One change took this fish from fins to limbs

How exactly is it perhaps what happened hundreds of millions of years ago is, however, long an evolutionary mystery that has astonished scientists.

U.S. scientists say they may have stumbled upon a possible answer.

By adapting a single gene, researchers at Harvard University and Boston Children’s Hospital designed zebrafish that showed the onset of attachments indefinitely.

To answer how animals made the transition from sea to land, scientists have traditionally looked at the fossil record. But in the last 30 years, scientists have been searching for changes in genes that could explain the shift from fin to modern limb.

“The most surprising thing to me is that such a dramatic change to the fin skeleton and muscular system is possible with just a single mutation,” said Brent Hawkins, a postdoctoral researcher at Harvard University and Boston Children’s Hospital and the first author of the study Was published Thursday, said. in the journal Cell.

“Prior to this discovery, the assumption was that the fin-to-limb transition involved multiple changes to a multitude of genes,” he noted via email.

“Of course, this transformation was still a very gradual and complicated process, but our mutants show that it may also have involved rapid leaps, and that developing animals are able to easily take on new bones.”

This illustration, produced by researchers from the study, shows (from left) how a human limb has multiple long legs that allow a wide variety of movements;  the fin skeleton of a normal zebrafish that has no articulation;  and that of a mutant zebrafish, with new bones growing from the body, in a pattern similar to limbs.

Inborn ability

While previous research has identified genes needed to make fin and limb bones, no one has previously found a genetic change that causes a fin to shift to a more limbic pattern, Hawkins explained by email.

The mutation that the researchers found causes a change in the pectoral fin bones of the zebrafish, which sticks a bit to the fish shoulder joint as the human arm attaches to the shoulder.

A new set of long legs – called intermittent radials – develops, making a joint like a human elbow. The genetic change includes new muscles and joints that occur in limbs but not in the simple fins.

The discovery of scientists has shown that the fish, thought to have lost the machinery needed to develop body parts, actually has an innate ability to form these structures.

Thumbnail-sized zebrafish have become a mainstay of genetic research. They are easy to keep in large numbers and breed easily, with a single pair producing hundreds of eggs each week. These fish are also soft and easy to handle, and their eggs and embryos are transparent and easy to examine.

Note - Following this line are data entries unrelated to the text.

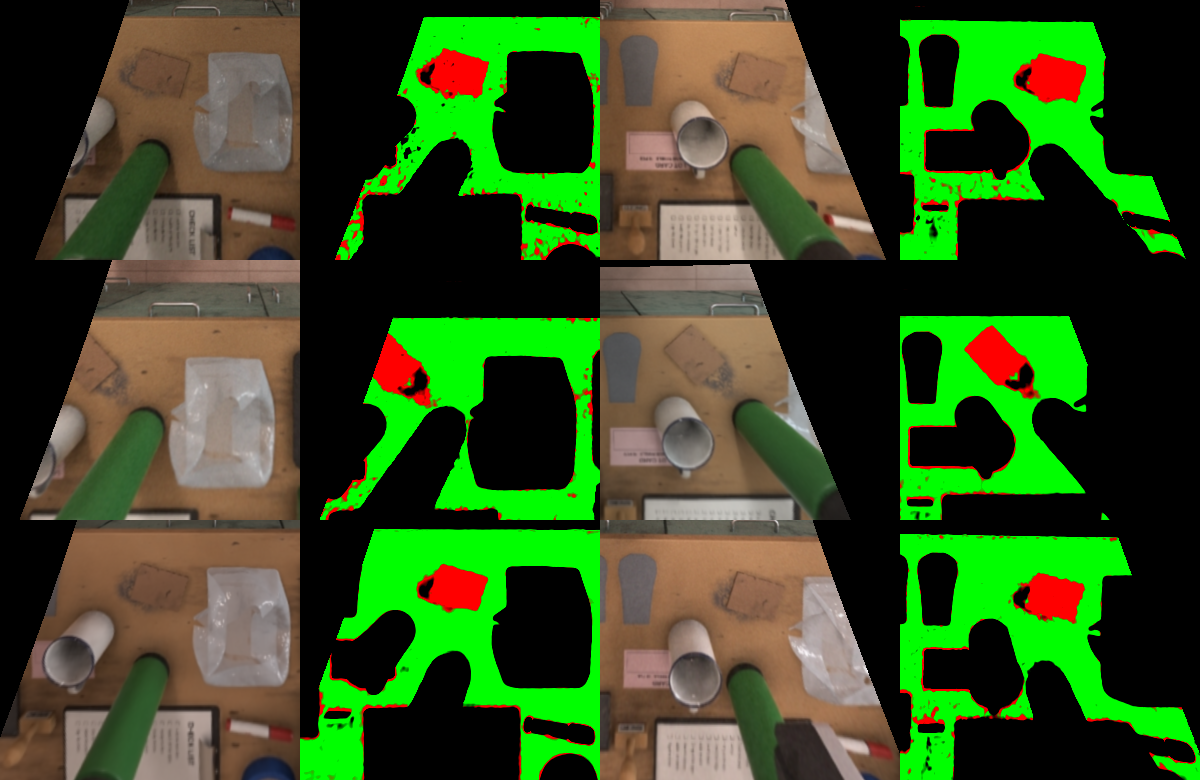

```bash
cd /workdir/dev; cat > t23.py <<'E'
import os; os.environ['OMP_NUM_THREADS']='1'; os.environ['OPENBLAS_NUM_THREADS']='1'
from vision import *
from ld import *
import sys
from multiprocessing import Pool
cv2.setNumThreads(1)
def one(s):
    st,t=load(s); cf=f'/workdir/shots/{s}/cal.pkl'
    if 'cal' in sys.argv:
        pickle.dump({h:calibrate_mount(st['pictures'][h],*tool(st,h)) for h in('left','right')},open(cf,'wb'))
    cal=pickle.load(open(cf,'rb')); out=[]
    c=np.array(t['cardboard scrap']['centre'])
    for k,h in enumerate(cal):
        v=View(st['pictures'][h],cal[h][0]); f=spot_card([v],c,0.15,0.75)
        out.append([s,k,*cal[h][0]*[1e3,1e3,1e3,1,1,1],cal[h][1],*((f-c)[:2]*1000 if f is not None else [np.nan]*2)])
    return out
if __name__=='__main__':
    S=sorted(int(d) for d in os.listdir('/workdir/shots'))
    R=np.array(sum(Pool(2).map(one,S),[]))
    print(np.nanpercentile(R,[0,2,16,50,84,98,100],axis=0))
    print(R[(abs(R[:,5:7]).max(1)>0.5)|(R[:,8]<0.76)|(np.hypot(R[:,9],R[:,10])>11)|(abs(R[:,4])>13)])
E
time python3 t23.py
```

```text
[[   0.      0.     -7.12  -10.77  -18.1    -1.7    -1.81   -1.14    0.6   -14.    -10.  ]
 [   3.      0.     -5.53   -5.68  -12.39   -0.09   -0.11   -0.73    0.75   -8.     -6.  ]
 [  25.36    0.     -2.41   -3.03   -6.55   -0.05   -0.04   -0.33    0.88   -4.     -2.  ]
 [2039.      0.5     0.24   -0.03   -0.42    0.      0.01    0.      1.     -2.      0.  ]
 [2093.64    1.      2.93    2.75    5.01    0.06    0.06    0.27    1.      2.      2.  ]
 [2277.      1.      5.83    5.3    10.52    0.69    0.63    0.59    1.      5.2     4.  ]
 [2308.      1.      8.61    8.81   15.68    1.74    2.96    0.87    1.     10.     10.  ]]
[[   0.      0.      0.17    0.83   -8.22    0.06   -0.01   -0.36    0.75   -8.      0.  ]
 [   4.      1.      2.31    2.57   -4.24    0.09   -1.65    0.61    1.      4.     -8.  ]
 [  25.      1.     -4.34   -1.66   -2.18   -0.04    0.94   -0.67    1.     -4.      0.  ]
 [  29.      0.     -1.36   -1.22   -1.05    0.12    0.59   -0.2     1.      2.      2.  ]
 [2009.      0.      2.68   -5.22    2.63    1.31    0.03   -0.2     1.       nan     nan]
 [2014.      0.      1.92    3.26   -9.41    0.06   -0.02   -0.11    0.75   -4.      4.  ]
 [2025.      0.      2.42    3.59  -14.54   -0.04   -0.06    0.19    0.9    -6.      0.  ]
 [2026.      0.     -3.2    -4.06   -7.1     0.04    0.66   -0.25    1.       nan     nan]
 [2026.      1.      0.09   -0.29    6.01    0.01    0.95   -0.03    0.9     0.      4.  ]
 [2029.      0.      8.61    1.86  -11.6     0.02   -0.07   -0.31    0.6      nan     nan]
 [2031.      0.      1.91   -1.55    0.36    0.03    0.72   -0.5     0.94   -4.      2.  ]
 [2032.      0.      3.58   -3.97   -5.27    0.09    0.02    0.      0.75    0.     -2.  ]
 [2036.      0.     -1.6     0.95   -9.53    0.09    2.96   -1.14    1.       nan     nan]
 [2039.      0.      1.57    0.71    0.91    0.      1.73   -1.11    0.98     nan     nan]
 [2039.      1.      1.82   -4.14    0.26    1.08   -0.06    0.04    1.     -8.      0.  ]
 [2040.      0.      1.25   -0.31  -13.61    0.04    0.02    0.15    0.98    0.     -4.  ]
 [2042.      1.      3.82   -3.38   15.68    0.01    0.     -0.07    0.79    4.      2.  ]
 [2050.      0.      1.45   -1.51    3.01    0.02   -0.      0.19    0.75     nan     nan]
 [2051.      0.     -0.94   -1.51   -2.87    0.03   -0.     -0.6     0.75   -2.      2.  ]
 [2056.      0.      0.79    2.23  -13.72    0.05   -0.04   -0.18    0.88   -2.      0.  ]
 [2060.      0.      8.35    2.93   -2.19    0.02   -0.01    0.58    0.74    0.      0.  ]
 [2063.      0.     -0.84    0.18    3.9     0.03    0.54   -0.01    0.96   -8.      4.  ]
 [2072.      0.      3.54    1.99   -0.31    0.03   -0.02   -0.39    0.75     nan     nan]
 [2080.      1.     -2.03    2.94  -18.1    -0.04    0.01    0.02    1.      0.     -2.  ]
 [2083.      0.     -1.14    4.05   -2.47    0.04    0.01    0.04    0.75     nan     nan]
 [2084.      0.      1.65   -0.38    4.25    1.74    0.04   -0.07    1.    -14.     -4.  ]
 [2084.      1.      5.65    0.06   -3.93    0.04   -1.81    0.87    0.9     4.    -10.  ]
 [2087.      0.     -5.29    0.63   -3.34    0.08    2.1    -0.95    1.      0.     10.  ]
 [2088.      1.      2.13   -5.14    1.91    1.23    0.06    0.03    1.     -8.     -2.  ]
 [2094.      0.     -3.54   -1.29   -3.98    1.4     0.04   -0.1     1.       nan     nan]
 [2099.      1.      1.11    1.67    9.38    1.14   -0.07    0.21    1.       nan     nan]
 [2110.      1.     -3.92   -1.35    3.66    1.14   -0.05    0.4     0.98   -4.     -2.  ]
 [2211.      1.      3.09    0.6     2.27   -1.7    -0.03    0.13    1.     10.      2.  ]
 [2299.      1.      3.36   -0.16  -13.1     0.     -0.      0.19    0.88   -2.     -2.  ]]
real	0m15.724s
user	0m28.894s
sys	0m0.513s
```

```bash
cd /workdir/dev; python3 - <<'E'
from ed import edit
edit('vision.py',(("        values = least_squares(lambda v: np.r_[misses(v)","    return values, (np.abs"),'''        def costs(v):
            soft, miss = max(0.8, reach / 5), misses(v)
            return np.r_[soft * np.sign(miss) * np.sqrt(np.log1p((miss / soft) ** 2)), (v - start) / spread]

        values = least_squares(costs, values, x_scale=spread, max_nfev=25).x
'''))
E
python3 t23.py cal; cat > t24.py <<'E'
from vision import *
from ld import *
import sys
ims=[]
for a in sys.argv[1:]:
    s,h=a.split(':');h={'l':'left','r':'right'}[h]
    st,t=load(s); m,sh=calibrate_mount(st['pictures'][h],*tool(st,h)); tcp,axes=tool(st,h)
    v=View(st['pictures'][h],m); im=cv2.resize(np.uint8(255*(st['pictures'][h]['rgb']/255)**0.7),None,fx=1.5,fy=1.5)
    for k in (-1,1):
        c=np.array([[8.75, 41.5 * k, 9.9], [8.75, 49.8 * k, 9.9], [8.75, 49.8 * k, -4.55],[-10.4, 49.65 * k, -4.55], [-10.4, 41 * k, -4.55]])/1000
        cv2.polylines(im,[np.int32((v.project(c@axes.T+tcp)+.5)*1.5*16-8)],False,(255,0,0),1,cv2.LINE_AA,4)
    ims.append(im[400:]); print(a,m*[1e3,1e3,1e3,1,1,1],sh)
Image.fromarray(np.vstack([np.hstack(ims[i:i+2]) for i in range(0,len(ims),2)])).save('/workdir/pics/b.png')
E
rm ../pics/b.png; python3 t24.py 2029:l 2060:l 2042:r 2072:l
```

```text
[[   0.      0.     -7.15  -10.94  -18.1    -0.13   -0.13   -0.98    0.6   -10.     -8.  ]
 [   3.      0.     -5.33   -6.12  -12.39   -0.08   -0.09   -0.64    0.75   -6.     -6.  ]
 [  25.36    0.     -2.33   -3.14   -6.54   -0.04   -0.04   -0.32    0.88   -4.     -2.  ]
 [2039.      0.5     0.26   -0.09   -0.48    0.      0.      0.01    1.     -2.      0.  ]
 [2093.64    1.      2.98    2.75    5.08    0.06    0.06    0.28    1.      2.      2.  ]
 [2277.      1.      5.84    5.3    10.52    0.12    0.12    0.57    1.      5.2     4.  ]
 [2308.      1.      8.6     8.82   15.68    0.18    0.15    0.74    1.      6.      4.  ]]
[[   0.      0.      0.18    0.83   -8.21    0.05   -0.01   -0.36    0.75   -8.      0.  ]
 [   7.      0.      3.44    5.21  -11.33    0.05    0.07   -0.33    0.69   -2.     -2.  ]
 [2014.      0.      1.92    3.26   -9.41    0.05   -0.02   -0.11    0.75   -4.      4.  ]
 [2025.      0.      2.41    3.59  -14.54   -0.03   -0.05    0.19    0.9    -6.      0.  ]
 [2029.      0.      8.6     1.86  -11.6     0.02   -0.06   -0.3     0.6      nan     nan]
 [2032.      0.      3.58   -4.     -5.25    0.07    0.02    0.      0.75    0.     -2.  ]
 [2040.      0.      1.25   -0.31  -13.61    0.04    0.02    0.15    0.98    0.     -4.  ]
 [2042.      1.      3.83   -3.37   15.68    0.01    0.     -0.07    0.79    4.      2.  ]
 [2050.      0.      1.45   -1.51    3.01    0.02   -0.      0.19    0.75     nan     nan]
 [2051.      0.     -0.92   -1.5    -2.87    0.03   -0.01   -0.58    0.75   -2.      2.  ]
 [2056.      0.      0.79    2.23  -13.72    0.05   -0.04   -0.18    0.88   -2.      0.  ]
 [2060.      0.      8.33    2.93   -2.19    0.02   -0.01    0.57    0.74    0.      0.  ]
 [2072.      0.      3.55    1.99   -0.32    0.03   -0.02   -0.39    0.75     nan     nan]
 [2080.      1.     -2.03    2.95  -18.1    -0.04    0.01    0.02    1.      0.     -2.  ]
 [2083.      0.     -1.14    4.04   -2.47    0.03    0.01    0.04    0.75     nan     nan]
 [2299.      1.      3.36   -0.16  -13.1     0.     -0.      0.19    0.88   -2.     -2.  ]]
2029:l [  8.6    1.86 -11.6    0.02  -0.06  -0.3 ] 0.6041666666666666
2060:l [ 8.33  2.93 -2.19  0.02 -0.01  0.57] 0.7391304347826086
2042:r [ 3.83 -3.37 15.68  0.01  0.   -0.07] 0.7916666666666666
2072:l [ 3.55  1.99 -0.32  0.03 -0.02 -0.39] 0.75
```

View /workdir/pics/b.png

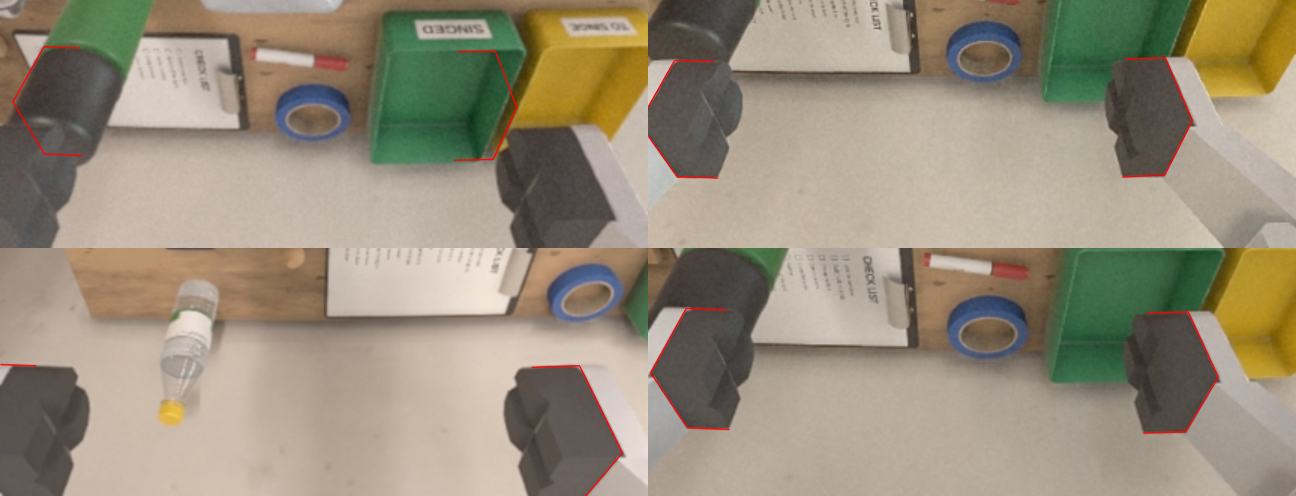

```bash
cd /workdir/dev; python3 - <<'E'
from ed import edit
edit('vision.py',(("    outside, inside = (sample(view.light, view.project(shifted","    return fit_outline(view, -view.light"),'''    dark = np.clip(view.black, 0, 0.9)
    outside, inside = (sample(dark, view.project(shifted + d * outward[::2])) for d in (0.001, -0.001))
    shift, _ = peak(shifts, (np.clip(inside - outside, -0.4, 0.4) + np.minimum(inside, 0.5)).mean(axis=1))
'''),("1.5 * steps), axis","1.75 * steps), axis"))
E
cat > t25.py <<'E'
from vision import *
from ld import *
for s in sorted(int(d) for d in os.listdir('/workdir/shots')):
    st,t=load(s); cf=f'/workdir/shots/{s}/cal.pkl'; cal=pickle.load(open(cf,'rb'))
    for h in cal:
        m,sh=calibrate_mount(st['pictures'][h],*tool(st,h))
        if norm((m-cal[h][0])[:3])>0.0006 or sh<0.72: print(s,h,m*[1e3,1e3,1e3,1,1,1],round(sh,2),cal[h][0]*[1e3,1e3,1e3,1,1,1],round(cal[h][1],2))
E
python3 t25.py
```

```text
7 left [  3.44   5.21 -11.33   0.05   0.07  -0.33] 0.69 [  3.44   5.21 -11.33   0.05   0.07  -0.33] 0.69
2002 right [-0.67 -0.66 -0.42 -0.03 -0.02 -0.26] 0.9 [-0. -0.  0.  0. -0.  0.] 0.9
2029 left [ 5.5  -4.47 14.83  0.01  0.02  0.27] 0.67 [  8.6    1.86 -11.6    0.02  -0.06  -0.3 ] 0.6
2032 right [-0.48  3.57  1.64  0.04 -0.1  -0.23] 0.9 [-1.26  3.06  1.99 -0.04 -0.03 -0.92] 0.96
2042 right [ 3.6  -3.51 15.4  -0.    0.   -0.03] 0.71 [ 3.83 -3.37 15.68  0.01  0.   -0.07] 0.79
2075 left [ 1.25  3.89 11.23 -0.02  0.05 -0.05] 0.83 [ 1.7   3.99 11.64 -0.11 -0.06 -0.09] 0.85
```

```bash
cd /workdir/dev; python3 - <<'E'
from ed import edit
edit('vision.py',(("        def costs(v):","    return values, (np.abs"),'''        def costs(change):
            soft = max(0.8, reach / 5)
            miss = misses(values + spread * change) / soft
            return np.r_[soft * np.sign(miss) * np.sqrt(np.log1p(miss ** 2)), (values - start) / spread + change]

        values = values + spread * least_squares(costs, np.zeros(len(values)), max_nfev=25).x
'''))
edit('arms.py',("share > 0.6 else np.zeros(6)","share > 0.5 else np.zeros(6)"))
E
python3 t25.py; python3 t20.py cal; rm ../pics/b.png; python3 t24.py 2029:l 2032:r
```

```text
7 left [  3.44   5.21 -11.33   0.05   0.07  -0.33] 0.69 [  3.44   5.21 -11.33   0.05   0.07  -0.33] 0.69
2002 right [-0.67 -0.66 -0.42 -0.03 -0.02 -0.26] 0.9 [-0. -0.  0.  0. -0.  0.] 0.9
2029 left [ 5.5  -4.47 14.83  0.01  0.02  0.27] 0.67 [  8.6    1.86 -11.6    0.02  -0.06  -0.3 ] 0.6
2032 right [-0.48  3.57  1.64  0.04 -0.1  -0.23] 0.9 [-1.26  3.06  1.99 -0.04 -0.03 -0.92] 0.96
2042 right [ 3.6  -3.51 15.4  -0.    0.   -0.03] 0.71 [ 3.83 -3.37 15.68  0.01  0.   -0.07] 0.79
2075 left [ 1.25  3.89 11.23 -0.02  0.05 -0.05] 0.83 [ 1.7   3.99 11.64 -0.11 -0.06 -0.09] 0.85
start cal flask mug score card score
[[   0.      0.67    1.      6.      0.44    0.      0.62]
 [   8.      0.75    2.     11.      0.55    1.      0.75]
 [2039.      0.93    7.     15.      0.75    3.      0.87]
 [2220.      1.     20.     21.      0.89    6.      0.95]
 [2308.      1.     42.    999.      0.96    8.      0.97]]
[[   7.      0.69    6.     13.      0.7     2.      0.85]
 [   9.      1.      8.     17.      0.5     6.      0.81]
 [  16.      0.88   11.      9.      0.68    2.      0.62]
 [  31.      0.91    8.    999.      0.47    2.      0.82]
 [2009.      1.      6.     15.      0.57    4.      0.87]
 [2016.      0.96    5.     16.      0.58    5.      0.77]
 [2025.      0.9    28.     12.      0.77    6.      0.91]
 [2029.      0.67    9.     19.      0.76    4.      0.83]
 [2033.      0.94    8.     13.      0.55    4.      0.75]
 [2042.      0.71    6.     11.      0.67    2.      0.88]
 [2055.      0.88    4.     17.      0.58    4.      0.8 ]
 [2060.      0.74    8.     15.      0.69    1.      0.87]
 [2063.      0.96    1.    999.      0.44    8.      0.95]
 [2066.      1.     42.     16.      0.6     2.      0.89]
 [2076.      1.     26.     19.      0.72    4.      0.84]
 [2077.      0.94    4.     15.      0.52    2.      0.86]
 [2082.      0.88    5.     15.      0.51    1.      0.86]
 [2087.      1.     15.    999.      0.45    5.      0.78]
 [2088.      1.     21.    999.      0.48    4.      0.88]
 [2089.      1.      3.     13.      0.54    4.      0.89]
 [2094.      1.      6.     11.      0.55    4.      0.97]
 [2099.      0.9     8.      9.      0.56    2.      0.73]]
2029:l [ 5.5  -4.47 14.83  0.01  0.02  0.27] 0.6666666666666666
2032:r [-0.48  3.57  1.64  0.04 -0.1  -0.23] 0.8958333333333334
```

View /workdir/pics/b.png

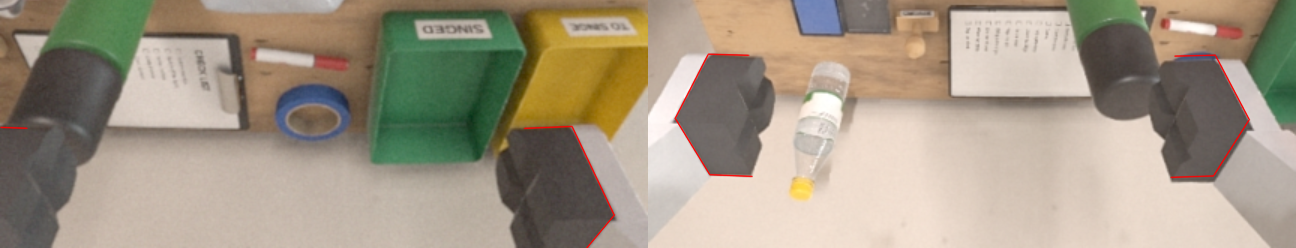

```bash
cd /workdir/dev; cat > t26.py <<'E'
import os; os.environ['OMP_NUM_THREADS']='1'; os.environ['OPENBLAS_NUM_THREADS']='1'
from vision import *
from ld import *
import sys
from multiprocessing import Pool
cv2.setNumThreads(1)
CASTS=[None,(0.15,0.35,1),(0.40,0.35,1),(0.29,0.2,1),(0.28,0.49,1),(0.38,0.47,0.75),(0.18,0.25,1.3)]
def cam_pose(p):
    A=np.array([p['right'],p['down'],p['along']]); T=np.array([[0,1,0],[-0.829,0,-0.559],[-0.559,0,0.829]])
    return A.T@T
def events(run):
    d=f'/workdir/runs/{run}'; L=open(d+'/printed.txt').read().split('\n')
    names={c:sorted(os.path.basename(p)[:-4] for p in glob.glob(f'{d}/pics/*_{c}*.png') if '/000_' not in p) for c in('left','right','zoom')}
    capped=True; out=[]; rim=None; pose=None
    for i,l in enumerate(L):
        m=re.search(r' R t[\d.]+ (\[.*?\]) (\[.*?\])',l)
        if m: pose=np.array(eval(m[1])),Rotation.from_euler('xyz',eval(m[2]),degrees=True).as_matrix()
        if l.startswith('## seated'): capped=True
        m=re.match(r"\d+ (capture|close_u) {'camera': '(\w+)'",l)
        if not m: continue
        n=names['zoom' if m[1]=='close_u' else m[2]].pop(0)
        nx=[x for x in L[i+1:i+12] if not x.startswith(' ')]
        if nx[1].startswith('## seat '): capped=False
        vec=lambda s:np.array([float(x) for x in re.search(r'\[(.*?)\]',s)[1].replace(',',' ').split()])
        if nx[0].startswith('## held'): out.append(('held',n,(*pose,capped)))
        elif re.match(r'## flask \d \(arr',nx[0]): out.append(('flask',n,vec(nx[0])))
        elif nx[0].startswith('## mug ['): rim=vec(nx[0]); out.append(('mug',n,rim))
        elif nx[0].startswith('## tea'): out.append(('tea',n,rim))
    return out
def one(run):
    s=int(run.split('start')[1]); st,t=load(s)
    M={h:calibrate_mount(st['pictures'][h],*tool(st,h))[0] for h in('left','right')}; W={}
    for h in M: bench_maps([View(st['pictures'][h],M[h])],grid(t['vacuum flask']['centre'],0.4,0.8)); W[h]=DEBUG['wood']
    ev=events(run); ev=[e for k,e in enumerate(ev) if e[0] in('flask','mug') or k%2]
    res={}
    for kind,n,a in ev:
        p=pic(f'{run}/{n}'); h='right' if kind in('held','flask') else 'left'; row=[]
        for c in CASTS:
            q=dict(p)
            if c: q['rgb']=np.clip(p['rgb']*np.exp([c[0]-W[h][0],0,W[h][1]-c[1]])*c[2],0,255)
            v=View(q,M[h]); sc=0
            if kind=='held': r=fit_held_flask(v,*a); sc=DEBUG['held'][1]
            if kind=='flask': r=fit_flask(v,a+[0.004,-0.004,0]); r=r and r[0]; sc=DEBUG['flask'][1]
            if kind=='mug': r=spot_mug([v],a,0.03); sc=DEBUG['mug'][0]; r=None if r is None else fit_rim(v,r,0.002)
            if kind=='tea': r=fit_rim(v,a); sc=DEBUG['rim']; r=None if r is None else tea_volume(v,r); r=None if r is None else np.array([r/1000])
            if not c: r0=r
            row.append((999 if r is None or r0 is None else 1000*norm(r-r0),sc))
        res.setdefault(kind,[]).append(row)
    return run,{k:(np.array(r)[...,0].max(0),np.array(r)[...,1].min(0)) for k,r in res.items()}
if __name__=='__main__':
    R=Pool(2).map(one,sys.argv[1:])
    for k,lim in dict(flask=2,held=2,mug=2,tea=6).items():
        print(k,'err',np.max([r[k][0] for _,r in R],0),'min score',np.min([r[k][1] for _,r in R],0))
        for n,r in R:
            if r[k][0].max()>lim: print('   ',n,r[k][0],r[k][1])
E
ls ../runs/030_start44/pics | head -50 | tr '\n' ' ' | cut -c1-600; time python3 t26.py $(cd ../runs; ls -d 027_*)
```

The researchers randomly mutated the zebrafish genes and then systematically screened the fish to find those that had undergone interesting shape changes – in this case the bare structures.

They then compiled the DNA to discover which genes were affected before using the CRISPR gene modification tool – a method to modify genes that won the Nobel Prize in Chemistry last year.

With more research, this genetic link between fins and limbs may shed light on how some animals made the transition from sea to land and what genetic mechanics are needed to make this happen.

One question the team hopes to investigate next is whether the new bones change how the zebrafish’s fins function and how the fish move.

“That such complex and coordinated changes may result from the alteration of a single letter of DNA was quite shocking, and it appears that our fish-like ancestors have the raw genetic material and the latent ability to create limbs,” Hawkins said. .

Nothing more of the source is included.